Heard from Margaret Kimberley

@ggersh

wikileaks' publication, without more, of data stolen by Chelsea Manning--and Obama commuted her sentence!

In the First Amendment the Founding Fathers gave the free press the protection it must have to fulfill its essential role in our democracy. The press was to serve the governed, not the governors. The Government's power to censor the press was abolished so that the press would remain forever free to censure the Government. The press was protected so that it could bare the secrets of government and inform the people. Only a free and unrestrained press can effectively expose deception in government. And paramount among the responsibilities of a free press is the duty to prevent any part of the government from deceiving the people and sending them off to distant lands to die of foreign fevers and foreign shot and shell. In my view, far from deserving condemnation for their courageous reporting, the New York Times, the Washington Post, and other newspapers should be commended for serving the purpose that the Founding Fathers saw so clearly. In revealing the workings of government that led to the Vietnam war, the newspapers nobly did precisely that which the Founders hoped and trusted they would do.

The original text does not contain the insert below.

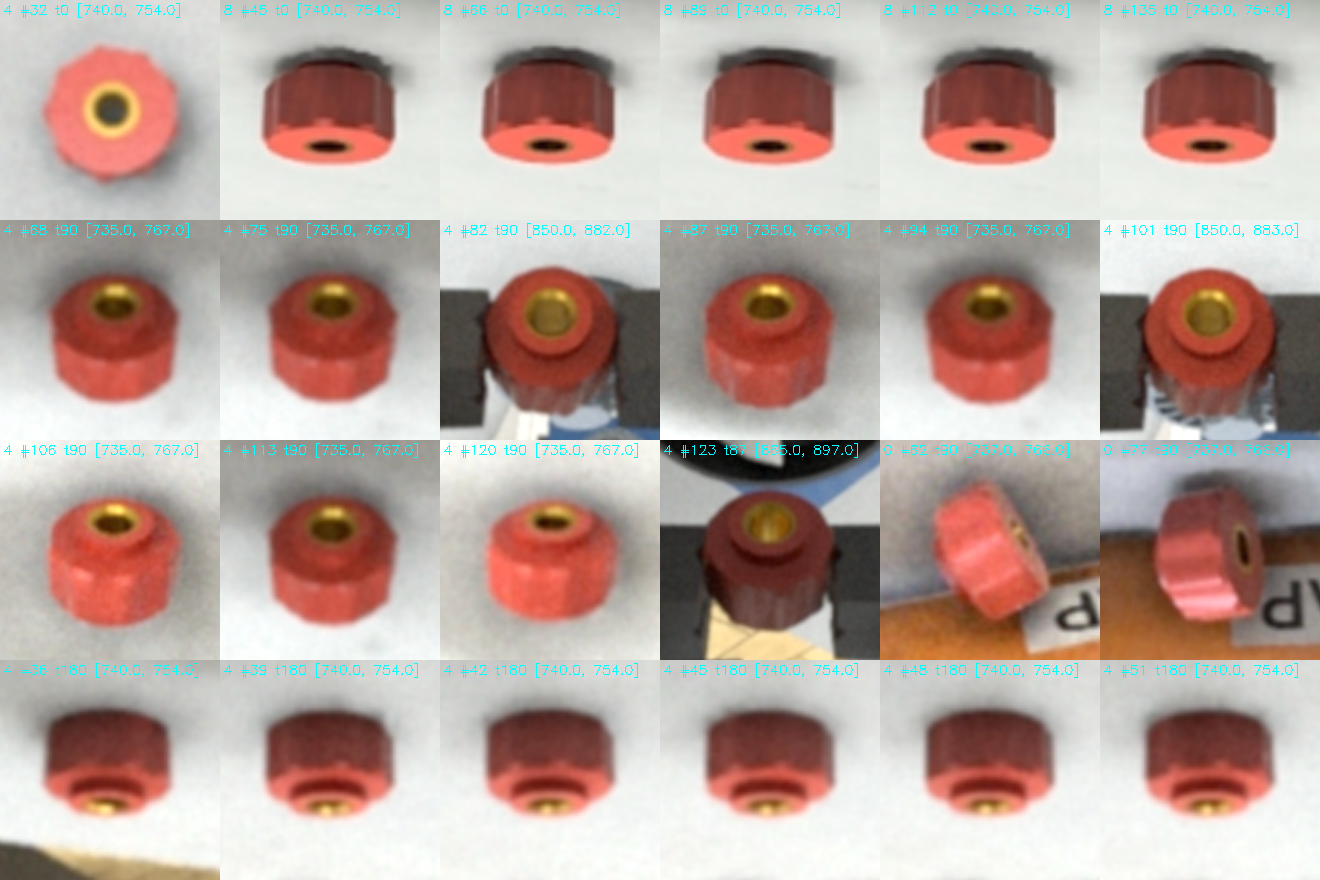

The Government's case here is based on premises entirely different from those that guided the Framers of the First Amendment.

Justice Black, writing for the majority of the Supreme Court of the United States New York Times Co. v. United States, decided in 1971.

opinion online at https://scholar.google.com/scholar_case?case=17571244799664973711&q=Unit...

In the interests of accuracy and full disclosure, I point out that the government sought to prevent the New York Times from publishing the Pentagon Papers, which Daniel Ellsberg had stolen, because the material was classified. (Whether it should have been classified is another issue, but, IMO, no, it should not have been.) IOW, the government was seeking a prior restraint, as the colonial government had sought against Peter Zenger, Zenger's case having been a direct influence on the First Amendment.

Of course, attributing the First Amendment to the Framers is generous. It was not in the document that the Framers circulated to the colonies/states for ratification. However, the people, referred to by the Framers disdainfully during the Constitutional Convention, and the various legislatures ratified the document circulated by the Framers, but demanded addition of the Bill of Rights ASAP. And the Bill of Rights was ratified six months later. I rather imagine that the Framers were mindful that the same people who were demanding a Bill of Rights, not unlike that nominally granted by King John to English barons in 1250 C.E. had just overthrown a government that didn't think it needed to take their complaints seriously.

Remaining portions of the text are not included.